Saturday, February 19, 2011

Worship



What is worship? Many people believe it is just a gathering together on Sunday morning to sing songs to God, but I have discovered that it is truly more than that. Worship is what we give our hearts away to. Worship is what we love, what we can’t live without, the names we carry with us. I have been on quite a journey since last summer in pursuit of My King. My heart has fallen more in love with Him, but not without some bumps along the way. Many stemming from things that I have worshipped and given my heart away to instead of Jesus.

I gave my heart away to fear, lies from my past, and feelings of not being worthy enough. His love took a hold of me and over a week in July I was overcome by His healing. I truly accepted it, believed it and let Him heal my wounds. I gave my heart away to busyness and a lack of motivation for the purposes He has given me in this life. I completed my student teaching not without being attacked by the enemy at every angle. At a time where I had no idea what was going on, I sought Him with everything I had. I let go of my pride, asking Him to fight for me because I couldn’t. He had to be my complete strength and He came through in an even greater way.

I gave my heart away to my own selfish desires and let sin entangle me.

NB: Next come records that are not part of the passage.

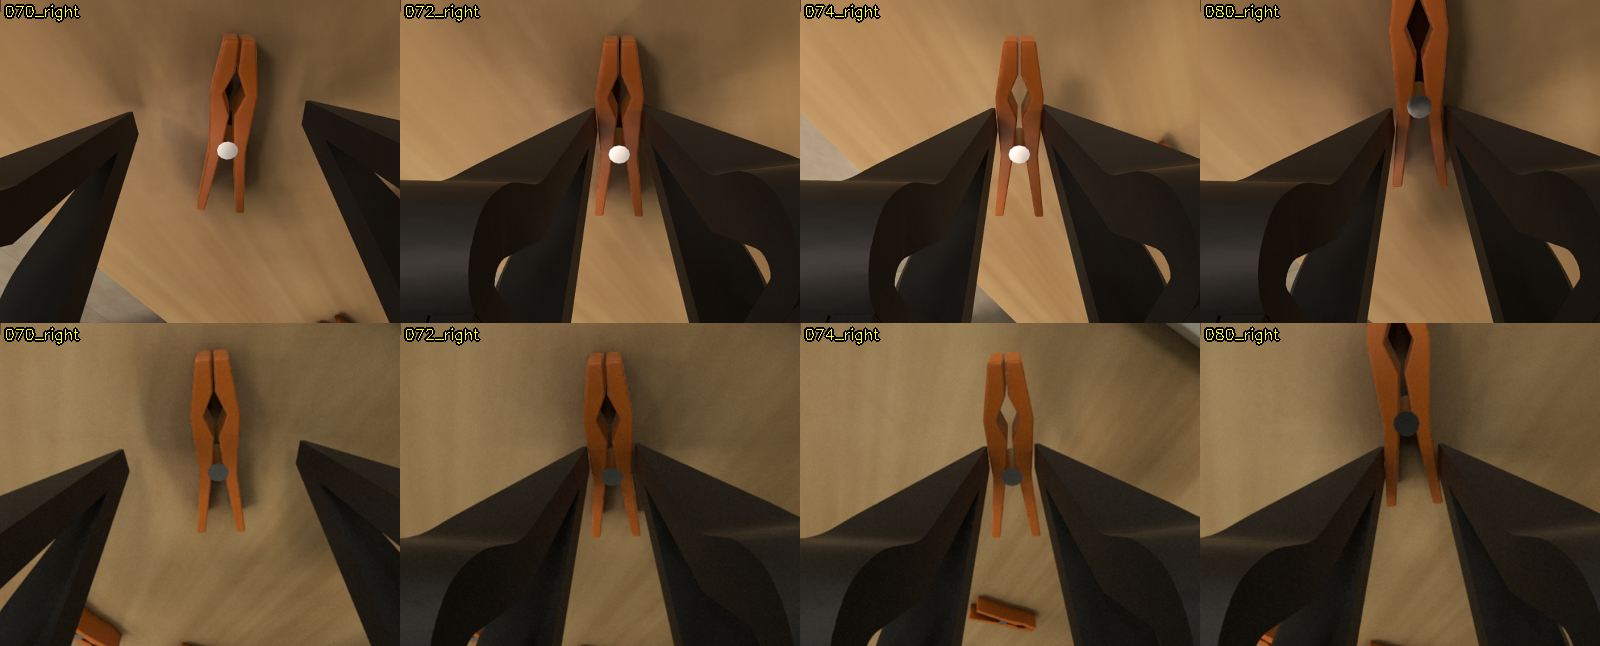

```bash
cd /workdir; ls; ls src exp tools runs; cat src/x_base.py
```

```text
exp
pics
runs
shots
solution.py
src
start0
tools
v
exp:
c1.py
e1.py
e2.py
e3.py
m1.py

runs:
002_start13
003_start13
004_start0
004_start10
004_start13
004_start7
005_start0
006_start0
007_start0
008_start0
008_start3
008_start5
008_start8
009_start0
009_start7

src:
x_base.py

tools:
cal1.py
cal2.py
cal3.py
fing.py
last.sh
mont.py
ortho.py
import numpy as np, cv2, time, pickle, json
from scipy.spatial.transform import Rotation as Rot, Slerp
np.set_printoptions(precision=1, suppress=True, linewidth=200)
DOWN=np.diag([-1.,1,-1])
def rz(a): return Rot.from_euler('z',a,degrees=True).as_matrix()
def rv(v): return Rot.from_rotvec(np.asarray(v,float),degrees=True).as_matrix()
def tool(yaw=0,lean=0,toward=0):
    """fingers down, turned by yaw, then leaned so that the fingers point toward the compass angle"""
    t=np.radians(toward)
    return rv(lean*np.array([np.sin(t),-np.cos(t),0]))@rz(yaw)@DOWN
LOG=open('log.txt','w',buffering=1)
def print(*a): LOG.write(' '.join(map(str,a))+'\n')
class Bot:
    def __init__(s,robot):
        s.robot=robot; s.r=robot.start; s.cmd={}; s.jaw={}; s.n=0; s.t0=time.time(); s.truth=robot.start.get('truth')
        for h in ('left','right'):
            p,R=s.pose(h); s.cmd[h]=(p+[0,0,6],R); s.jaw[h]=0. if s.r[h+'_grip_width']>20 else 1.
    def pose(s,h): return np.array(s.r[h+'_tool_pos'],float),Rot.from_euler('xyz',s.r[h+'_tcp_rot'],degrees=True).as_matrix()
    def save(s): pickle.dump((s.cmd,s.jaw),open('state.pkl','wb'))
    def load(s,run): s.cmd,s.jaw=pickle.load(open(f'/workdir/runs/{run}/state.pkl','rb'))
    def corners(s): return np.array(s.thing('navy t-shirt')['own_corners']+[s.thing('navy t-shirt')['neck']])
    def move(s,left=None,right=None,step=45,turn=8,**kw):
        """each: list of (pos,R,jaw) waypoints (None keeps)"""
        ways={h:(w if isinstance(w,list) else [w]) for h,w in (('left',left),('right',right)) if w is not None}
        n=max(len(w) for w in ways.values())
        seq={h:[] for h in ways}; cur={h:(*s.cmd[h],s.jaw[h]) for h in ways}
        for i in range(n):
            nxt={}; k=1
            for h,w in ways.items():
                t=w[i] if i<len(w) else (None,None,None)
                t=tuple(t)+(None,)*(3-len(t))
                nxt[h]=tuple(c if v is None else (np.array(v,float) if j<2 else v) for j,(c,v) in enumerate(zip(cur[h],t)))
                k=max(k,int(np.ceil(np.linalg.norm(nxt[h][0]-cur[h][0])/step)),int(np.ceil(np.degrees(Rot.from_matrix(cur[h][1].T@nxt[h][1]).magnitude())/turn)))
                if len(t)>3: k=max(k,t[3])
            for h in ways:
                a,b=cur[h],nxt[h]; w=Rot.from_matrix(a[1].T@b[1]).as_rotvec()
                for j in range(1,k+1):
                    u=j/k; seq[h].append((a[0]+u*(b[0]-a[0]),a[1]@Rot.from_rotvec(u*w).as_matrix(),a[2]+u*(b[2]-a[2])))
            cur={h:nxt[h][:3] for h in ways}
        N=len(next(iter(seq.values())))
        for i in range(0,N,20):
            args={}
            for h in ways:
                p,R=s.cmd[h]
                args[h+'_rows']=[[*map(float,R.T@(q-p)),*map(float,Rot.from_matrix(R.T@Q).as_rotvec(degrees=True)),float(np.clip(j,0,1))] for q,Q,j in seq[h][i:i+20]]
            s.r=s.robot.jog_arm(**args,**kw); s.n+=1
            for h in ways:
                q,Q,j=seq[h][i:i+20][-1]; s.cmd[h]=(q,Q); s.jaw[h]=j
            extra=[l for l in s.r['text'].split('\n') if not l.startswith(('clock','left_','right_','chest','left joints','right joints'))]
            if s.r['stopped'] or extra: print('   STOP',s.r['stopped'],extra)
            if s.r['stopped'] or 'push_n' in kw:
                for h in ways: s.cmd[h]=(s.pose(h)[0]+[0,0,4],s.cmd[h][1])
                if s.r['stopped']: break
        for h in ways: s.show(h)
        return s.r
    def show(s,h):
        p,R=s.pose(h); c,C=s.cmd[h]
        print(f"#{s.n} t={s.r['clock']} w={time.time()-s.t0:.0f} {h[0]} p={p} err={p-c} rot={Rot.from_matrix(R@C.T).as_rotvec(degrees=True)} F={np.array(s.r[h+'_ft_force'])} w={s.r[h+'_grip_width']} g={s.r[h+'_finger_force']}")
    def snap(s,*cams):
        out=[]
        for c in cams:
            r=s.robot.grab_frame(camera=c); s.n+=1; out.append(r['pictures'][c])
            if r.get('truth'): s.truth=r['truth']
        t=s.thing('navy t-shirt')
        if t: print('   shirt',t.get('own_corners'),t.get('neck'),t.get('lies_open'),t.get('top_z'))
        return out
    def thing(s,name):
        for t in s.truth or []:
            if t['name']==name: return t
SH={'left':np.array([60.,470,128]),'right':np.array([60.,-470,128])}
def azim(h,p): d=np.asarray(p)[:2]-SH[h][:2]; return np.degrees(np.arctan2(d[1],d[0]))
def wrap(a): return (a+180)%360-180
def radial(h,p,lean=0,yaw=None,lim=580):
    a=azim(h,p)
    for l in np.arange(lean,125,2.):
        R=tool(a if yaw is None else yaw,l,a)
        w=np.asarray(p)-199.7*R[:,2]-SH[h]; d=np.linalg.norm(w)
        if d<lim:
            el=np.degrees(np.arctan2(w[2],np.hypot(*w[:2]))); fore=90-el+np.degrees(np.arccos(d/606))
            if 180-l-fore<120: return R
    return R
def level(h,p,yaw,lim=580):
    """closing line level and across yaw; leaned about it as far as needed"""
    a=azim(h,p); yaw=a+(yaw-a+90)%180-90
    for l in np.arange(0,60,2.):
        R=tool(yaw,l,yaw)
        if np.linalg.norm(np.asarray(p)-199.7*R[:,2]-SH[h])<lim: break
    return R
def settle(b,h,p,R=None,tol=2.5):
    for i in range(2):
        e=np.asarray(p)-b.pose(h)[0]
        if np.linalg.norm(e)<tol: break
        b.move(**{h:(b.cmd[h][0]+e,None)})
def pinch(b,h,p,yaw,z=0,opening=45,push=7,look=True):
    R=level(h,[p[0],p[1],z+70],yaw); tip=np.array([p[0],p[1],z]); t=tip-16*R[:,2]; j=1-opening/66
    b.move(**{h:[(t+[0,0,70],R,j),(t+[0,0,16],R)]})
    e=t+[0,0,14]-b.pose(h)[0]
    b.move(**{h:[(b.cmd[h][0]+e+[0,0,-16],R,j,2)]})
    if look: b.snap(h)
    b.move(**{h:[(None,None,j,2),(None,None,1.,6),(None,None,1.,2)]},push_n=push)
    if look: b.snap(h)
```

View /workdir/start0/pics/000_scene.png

I gave my heart away to titles, wanting control, ministry, and a lack of focus. I have worshipped books, dreams of my future, Christian musicians, and friendships. The list is really endless. Throughout this season in my life, God has shown me that He is the only one to give my heart away to. He is the only one I should worship. His name is the only name I should carry into this world.

In a place where we worship friends, celebrities, clothes, music, movies, conferences, places, relationships, sin, material things, our own desires, and love, we forget who we should be worshipping with our life, and that is Jesus. We worship not only through songs, but by the way we live our lives, our actions, our words, and what we do behind closed doors.

God has placed a piece of scripture on my heart over these last several months and it has changed my perception on what I give my heart away to: JESUS! My prayer is for an undivided heart, and heart that longs for Him alone, and heart that worships Him and nothing of this world. So, what are you giving your heart away to? What or who are you worshipping? Is it Jesus or something or someone else?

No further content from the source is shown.